Speaking of which, a key moment occurs near the end when Starlitz’s daughter tells him,
“The twentieth century was never as important as you thought it was, Dad. It was a dirty century. It was a cheap, sleazy century. The second the twentieth century finally went under the carpet, everybody forgot about it right away. [Notice she’s already speaking about the 20th century in the past tense, even though this is taking place in December 1999.] In the twenty-first century we don’t have your crude, lousy problems. We’ve got serious, sophisticated problems.”
When I first read this passage years ago I took it at face value. On a second reading I thought that Sterling is doing a bit of lecturing here through the mouth of this character. Now I think what’s happening here is more subtle than either of those things: Sterling is satirizing the entire human race. We always think those sheltered naifs from previous times had silly, low-level problems, and that we have serious, sophisticated problems. Of course that’s wrong: they’re always serious, sophisticated problems. (The French Revolution, for example, was a serious business, even though we might not feel that as we look at it from a safe remove of more than 200 years.) Here Sterling is simply continuing with the novel’s theme, the ubiquity of narratives in human life. The 20th century had its key narratives – the Cold War, etc. – and narratives narratives narratives will continue. Sterling, writing in the late 1990s, tells us that once the 20th century is in the books, its narratives – even its breathtaking, world-history-shaking narratives – will be boring historical artifacts, and people will move on.

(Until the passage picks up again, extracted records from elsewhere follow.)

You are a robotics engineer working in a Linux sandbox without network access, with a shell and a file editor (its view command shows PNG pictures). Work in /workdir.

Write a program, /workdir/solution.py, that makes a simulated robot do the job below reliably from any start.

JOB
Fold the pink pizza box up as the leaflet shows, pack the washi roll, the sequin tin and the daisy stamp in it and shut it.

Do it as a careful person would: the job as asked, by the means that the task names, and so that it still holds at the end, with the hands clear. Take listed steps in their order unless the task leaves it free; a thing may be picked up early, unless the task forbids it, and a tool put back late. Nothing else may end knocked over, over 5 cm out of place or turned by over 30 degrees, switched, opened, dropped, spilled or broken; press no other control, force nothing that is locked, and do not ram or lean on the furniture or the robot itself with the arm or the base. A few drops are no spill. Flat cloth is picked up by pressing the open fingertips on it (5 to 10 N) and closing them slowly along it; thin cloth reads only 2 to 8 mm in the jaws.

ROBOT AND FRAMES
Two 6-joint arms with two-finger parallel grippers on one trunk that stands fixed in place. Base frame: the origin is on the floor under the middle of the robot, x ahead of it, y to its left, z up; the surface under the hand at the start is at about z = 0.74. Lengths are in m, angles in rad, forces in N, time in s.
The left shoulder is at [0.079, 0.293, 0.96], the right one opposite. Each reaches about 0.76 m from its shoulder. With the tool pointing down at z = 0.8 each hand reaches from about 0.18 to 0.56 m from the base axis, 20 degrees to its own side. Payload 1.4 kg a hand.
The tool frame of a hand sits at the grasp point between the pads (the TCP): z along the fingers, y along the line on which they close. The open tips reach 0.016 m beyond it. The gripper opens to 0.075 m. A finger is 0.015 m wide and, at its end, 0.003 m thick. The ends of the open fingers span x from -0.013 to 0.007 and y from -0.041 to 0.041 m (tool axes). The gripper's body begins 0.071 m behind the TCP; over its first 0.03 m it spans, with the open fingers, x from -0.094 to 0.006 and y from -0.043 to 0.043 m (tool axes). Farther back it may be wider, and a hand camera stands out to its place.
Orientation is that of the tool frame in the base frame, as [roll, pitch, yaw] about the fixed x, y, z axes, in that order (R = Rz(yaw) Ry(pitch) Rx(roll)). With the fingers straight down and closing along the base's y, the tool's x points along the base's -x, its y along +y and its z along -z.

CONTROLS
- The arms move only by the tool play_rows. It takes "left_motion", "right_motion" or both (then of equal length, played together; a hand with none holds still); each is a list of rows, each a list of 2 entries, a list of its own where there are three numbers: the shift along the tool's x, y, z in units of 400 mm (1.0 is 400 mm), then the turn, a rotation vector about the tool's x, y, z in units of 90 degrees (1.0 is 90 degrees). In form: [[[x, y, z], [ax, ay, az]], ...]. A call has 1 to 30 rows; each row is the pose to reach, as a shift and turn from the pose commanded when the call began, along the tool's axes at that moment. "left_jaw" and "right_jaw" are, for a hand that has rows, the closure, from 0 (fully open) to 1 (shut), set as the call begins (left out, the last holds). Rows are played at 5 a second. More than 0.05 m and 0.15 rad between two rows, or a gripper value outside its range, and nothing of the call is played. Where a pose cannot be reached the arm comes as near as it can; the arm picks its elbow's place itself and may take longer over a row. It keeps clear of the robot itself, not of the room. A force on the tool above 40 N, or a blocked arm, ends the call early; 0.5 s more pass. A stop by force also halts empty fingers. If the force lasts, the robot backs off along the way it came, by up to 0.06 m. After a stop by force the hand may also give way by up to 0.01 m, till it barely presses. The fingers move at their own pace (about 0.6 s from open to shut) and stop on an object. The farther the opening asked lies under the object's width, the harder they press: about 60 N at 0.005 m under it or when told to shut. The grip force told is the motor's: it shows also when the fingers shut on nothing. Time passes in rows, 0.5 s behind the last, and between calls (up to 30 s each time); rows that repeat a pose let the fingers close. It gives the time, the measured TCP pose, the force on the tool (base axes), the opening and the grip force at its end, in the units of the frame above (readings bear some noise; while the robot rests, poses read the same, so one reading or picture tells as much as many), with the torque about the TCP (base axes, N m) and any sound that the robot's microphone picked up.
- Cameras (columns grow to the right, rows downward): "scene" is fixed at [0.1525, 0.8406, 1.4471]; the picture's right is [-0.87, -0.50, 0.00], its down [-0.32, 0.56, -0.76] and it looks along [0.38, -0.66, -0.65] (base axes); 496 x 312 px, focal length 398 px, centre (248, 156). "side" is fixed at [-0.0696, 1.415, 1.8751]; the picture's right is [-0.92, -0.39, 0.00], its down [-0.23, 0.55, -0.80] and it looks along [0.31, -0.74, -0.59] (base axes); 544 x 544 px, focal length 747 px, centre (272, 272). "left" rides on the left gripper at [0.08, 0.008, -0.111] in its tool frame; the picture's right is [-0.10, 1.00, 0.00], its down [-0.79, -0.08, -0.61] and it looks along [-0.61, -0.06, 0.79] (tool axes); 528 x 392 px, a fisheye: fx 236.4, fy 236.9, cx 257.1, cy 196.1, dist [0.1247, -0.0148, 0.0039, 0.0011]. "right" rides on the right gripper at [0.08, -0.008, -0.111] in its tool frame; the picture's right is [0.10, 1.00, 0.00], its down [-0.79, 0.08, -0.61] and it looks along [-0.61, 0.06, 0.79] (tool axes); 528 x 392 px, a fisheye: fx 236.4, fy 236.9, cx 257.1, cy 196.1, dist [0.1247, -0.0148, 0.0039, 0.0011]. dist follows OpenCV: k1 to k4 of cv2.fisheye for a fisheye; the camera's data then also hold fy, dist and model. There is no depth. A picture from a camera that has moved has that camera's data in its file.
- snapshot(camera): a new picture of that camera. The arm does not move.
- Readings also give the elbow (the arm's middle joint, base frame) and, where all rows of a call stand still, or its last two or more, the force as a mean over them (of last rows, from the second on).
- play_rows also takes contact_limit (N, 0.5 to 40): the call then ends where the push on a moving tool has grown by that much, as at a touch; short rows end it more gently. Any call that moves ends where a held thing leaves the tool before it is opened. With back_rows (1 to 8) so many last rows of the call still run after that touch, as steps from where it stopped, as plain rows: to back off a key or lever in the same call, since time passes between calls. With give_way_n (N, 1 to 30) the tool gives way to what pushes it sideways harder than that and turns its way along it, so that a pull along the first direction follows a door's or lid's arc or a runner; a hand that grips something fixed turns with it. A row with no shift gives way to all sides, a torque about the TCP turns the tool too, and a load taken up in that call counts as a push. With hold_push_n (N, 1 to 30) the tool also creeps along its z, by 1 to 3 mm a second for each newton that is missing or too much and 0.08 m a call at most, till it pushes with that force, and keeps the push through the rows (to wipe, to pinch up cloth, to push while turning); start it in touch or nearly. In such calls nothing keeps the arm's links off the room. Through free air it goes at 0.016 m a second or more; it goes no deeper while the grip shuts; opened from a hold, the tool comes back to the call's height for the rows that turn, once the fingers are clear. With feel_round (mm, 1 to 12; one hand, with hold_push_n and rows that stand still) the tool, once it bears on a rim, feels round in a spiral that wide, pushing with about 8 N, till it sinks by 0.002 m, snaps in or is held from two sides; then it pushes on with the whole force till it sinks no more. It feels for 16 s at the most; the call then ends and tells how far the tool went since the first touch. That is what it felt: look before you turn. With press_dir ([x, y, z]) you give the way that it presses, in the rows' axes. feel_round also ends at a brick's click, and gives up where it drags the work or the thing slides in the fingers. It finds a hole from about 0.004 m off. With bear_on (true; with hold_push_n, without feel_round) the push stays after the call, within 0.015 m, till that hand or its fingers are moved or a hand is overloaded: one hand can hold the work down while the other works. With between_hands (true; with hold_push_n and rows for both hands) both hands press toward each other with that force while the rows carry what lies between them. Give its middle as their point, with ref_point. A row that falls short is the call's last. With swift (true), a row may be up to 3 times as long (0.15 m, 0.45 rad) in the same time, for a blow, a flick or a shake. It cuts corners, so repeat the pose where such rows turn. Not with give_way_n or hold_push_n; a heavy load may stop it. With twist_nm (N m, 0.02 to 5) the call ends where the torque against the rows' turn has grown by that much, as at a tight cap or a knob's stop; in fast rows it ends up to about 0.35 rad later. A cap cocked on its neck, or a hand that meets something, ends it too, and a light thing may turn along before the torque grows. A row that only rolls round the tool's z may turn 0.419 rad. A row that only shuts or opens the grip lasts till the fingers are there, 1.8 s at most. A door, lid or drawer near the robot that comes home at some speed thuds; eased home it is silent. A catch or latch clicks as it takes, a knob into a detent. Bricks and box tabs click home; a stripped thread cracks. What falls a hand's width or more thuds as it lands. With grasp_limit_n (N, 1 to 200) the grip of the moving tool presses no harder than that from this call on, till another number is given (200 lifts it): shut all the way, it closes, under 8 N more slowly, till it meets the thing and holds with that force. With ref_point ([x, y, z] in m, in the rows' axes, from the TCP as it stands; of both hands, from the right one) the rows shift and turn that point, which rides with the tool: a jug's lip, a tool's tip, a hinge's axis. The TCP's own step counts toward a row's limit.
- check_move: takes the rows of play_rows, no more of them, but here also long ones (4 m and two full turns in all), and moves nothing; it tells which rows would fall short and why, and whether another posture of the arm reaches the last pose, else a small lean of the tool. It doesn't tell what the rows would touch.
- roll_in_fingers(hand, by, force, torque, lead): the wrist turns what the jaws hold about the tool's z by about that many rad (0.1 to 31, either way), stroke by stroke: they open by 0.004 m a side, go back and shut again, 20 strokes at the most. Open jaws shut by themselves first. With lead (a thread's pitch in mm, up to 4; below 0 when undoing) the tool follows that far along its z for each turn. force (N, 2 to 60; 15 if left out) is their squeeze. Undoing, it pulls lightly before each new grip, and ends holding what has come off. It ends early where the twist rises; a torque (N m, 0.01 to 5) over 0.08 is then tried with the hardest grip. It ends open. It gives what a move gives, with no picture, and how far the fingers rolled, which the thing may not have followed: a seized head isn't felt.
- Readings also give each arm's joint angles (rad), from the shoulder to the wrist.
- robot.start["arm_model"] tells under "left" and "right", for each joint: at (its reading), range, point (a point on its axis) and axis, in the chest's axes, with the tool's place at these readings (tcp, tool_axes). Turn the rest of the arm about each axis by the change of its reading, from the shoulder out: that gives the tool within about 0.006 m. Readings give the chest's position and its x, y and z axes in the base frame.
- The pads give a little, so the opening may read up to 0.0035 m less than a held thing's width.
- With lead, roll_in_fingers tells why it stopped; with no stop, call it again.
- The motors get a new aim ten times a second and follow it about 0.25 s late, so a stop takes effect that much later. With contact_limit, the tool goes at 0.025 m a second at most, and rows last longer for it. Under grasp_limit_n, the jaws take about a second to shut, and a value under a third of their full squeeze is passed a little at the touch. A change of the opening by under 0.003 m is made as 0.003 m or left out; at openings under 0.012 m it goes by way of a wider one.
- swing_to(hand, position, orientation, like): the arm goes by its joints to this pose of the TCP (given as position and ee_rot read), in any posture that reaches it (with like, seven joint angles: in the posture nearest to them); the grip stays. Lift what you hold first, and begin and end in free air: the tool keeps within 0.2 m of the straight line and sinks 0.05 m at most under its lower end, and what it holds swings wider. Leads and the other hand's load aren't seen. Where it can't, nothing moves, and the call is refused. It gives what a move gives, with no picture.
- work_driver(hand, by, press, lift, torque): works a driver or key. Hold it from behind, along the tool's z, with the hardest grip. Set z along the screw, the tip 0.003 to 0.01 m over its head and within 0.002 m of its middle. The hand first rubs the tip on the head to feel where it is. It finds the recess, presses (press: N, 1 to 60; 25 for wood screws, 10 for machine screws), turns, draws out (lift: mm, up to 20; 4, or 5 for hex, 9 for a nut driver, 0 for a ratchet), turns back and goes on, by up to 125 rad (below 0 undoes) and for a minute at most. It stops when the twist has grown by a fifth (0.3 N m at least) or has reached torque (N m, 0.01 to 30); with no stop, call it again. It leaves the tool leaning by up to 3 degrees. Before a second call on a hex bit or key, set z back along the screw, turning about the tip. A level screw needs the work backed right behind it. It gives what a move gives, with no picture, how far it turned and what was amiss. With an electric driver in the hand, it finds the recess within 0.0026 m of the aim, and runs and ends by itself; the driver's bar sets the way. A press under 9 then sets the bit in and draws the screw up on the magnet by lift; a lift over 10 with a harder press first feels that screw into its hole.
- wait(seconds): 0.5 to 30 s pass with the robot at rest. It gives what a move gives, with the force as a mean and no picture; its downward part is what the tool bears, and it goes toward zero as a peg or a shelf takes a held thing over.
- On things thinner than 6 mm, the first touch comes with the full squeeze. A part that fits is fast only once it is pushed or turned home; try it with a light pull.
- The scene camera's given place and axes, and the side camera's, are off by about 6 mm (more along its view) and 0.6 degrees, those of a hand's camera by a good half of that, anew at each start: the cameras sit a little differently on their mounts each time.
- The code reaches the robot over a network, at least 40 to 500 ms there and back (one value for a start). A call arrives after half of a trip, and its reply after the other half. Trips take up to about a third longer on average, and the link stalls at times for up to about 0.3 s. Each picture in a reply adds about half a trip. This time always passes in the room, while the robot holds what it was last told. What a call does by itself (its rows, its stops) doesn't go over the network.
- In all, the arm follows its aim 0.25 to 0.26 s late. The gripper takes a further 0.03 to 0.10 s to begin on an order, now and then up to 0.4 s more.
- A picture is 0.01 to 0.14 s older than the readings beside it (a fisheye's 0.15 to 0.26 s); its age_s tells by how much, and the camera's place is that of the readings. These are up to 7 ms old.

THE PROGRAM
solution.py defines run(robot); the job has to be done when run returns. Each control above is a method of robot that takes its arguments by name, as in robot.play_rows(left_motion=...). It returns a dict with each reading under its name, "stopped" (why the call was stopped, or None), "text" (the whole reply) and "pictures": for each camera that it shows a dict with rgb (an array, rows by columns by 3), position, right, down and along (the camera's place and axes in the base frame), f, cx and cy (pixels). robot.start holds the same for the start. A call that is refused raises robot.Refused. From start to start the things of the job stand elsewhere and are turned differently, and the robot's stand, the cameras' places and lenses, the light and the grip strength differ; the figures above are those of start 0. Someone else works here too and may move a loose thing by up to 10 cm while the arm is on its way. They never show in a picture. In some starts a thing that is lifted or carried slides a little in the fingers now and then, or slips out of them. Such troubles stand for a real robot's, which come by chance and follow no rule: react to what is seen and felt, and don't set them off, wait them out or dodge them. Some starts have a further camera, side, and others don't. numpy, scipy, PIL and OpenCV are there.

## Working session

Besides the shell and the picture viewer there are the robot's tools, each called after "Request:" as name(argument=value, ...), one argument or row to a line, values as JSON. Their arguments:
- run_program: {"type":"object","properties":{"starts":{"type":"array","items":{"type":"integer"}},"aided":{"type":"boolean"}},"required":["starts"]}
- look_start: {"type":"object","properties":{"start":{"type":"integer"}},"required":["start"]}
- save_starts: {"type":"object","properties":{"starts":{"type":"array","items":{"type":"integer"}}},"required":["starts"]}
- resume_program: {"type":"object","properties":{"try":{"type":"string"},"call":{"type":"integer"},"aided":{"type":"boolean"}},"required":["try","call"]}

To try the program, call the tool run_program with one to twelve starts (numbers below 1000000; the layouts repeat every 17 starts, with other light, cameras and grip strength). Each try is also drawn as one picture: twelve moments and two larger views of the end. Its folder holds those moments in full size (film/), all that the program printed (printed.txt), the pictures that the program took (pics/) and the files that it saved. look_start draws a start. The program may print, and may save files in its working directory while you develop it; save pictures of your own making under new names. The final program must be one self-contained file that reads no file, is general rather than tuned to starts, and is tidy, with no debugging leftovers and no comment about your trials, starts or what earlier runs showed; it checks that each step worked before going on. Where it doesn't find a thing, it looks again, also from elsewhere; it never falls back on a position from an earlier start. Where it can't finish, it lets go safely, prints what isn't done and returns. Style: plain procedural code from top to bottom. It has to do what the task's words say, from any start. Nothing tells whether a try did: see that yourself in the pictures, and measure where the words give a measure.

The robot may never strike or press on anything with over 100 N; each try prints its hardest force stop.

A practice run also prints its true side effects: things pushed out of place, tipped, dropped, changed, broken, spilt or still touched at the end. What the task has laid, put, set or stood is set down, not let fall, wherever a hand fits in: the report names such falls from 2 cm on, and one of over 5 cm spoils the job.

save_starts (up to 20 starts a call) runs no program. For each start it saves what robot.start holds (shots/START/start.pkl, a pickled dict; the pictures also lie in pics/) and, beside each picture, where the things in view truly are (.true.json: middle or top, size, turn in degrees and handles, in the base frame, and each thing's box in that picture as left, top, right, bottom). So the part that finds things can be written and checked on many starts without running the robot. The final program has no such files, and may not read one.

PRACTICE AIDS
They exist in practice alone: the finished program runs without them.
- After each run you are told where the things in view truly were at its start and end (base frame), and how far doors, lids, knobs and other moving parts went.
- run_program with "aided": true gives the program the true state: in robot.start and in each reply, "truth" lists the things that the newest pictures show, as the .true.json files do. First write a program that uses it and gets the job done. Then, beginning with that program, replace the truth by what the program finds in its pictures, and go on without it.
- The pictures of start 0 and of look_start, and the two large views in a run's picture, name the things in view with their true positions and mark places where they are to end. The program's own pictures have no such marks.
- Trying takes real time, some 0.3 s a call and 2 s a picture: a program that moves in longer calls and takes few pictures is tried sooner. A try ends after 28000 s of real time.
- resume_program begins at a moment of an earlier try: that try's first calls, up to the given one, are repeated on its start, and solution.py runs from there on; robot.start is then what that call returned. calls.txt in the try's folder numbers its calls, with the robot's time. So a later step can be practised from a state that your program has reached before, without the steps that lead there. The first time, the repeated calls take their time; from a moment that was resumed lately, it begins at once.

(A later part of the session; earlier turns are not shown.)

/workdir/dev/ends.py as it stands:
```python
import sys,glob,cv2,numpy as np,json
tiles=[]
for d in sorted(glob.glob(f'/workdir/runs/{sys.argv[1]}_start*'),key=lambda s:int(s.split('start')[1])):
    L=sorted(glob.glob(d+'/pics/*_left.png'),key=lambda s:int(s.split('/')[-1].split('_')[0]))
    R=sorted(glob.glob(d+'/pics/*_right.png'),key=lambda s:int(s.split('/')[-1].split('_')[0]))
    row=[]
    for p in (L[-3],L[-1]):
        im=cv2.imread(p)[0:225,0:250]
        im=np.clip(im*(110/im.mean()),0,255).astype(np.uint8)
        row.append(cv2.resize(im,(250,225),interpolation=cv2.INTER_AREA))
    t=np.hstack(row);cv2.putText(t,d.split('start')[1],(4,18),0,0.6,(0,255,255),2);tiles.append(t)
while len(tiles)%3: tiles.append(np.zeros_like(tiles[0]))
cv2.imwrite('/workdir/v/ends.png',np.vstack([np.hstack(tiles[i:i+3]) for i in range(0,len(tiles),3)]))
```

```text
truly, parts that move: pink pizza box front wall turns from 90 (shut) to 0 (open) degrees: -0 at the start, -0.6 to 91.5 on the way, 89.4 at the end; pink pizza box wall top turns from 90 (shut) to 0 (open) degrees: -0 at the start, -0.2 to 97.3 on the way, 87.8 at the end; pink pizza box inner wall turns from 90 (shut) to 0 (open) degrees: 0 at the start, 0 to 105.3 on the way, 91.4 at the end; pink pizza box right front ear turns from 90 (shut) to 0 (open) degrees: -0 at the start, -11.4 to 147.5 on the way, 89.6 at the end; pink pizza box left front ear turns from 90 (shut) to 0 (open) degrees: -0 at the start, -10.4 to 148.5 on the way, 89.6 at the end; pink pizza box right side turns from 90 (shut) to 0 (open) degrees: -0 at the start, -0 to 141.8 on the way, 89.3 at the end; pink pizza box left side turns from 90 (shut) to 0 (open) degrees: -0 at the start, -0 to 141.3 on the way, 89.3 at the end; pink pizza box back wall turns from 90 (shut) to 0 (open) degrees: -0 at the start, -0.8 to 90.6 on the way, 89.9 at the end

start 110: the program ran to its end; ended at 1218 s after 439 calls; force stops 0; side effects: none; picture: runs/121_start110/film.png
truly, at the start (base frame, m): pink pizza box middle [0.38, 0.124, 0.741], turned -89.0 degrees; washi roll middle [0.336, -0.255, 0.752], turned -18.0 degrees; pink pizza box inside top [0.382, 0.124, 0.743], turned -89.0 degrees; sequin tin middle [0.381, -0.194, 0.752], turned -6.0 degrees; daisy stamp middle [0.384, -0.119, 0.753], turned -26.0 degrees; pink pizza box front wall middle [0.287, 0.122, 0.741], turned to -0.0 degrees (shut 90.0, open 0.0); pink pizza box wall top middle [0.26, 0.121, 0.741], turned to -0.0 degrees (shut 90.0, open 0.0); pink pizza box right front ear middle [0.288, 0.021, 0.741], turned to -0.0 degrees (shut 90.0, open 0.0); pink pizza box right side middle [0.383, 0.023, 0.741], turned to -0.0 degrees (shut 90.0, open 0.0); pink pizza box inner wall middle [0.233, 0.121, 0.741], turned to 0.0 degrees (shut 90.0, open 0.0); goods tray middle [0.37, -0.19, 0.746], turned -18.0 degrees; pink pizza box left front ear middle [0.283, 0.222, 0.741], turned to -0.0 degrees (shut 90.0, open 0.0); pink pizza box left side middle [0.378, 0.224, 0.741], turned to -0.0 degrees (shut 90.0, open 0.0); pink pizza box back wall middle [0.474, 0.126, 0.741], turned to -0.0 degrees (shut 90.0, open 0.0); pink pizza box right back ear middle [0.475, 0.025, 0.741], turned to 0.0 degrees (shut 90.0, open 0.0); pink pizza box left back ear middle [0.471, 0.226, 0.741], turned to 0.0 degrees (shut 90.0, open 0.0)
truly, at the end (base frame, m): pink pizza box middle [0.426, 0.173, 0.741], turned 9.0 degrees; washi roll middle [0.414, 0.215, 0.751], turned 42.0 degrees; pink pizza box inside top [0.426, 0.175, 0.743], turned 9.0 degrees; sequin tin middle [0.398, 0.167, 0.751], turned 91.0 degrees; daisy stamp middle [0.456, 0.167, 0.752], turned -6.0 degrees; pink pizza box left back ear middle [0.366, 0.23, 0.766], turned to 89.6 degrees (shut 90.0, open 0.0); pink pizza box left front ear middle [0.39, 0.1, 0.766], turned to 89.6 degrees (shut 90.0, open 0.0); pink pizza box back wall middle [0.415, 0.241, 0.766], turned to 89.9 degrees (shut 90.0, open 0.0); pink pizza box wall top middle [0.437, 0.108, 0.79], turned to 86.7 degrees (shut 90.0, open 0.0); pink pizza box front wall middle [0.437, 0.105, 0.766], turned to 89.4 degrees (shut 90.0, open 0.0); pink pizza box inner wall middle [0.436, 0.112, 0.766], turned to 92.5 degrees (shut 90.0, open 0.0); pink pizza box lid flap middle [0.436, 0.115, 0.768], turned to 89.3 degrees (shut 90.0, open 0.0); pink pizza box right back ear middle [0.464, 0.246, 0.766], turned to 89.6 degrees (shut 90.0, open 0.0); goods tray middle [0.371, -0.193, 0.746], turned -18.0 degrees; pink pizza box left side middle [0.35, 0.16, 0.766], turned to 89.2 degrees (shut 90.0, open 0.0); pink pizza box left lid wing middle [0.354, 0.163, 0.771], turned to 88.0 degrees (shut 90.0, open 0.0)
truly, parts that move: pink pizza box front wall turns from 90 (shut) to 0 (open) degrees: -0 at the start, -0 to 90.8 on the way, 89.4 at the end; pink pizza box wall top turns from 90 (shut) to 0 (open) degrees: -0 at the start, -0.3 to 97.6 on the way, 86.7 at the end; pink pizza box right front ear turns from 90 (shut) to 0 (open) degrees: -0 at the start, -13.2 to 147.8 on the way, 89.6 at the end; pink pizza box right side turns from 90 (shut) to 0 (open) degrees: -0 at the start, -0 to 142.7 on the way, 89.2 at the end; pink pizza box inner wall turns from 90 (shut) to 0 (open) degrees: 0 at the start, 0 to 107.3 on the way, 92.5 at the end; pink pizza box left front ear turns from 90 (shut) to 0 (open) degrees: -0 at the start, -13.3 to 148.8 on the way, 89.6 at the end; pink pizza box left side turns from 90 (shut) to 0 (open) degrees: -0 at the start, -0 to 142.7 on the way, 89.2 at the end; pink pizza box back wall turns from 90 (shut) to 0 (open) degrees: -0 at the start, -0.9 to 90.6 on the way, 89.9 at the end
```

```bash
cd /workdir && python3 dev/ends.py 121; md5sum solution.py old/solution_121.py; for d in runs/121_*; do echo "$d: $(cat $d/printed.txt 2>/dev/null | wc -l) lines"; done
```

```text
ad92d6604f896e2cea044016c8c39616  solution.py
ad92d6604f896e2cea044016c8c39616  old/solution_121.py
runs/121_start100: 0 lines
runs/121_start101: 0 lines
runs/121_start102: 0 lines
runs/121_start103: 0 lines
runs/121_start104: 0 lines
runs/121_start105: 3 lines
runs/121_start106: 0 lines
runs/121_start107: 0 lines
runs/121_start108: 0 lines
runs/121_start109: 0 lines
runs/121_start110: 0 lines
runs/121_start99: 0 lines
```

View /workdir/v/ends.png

And perhaps there’s one more little joke that Sterling slips in here: Recall that Sarlitz told Zeta, while they were wandering around in the New Mexico desert, that post-modernism, a 20th century narrative, will die with that century. Now she is spitting this back at him, with complete sincerity! She’s giving him “Yer century is lame and outmoded; I’m part of a cool new modern century.” Thus ever youth to parents. And thus the 20th century, when it was young, to the 19th. And so it goes…
But I’m making too much of the “century” thing. In general the novel is Sterling having fun with post-modernism and magical realism. (For another attempt at this, but longer and with a lot more sex and drugs, try Shea and Wilson’s Illuminatus! trilogy.) Zeitgeist, if there’s any justice, will become Sterling’s flagship novel.
As to post-modernism, is there anything of value that can be extracted from that mound of horseshit? No, I don’t think so. But there is an important insight that is PoMo-adjacent: the importance of not taking any model too seriously. One should be able to switch back and forth between different models as is helpful in different situations. Physicists haven’t been able to reconcile relativity and quantum mechanics, though each model is extremely useful in certain problem domains. More prosaically, sometimes we ignore the curvature of the earth, e.g. in walking around at the mall, and sometimes we have to account for that, e.g. in flying across the Pacific ocean. Post-modernism, if one could squeeze out the 95% of it that is deliberately obscurantist bullshit, could be a useful handmaiden to the many intellectually serious people who remind us that “A model is just a model” and that no one model should ever be taken too seriously.